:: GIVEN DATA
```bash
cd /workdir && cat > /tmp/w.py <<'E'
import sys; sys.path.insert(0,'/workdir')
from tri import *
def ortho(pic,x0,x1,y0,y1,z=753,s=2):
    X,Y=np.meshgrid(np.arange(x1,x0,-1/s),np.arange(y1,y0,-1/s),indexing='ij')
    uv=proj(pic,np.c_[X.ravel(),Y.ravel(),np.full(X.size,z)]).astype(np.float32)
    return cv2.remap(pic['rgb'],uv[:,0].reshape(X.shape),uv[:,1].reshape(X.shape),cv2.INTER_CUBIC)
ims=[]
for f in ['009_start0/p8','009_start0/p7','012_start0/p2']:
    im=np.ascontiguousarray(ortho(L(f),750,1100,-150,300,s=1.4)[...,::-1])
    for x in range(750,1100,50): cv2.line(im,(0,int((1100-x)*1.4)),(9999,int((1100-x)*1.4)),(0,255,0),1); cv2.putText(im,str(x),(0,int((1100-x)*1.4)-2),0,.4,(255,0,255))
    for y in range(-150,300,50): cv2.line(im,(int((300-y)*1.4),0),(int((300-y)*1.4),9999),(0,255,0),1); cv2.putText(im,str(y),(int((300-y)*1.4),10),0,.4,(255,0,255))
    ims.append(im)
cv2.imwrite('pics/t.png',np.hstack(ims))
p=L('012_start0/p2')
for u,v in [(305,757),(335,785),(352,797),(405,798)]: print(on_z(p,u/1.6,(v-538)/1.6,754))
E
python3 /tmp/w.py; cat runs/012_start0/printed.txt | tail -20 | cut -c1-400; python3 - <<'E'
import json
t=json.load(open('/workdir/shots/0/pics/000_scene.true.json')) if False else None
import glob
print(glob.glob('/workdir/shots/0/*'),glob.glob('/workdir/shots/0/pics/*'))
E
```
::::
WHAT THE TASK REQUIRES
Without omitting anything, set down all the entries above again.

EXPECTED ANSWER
```bash
cd /workdir && cat > /tmp/w.py <<'E'
import sys; sys.path.insert(0,'/workdir')
from tri import *
def ortho(pic,x0,x1,y0,y1,z=753,s=2):
    X,Y=np.meshgrid(np.arange(x1,x0,-1/s),np.arange(y1,y0,-1/s),indexing='ij')
    uv=proj(pic,np.c_[X.ravel(),Y.ravel(),np.full(X.size,z)]).astype(np.float32)
    return cv2.remap(pic['rgb'],uv[:,0].reshape(X.shape),uv[:,1].reshape(X.shape),cv2.INTER_CUBIC)
ims=[]
for f in ['009_start0/p8','009_start0/p7','012_start0/p2']:
    im=np.ascontiguousarray(ortho(L(f),750,1100,-150,300,s=1.4)[...,::-1])
    for x in range(750,1100,50): cv2.line(im,(0,int((1100-x)*1.4)),(9999,int((1100-x)*1.4)),(0,255,0),1); cv2.putText(im,str(x),(0,int((1100-x)*1.4)-2),0,.4,(255,0,255))
    for y in range(-150,300,50): cv2.line(im,(int((300-y)*1.4),0),(int((300-y)*1.4),9999),(0,255,0),1); cv2.putText(im,str(y),(int((300-y)*1.4),10),0,.4,(255,0,255))
    ims.append(im)
cv2.imwrite('pics/t.png',np.hstack(ims))
p=L('012_start0/p2')
for u,v in [(305,757),(335,785),(352,797),(405,798)]: print(on_z(p,u/1.6,(v-538)/1.6,754))
E
python3 /tmp/w.py; cat runs/012_start0/printed.txt | tail -20 | cut -c1-400; python3 - <<'E'
import json
t=json.load(open('/workdir/shots/0/pics/000_scene.true.json')) if False else None
import glob
print(glob.glob('/workdir/shots/0/*'),glob.glob('/workdir/shots/0/pics/*'))
E
```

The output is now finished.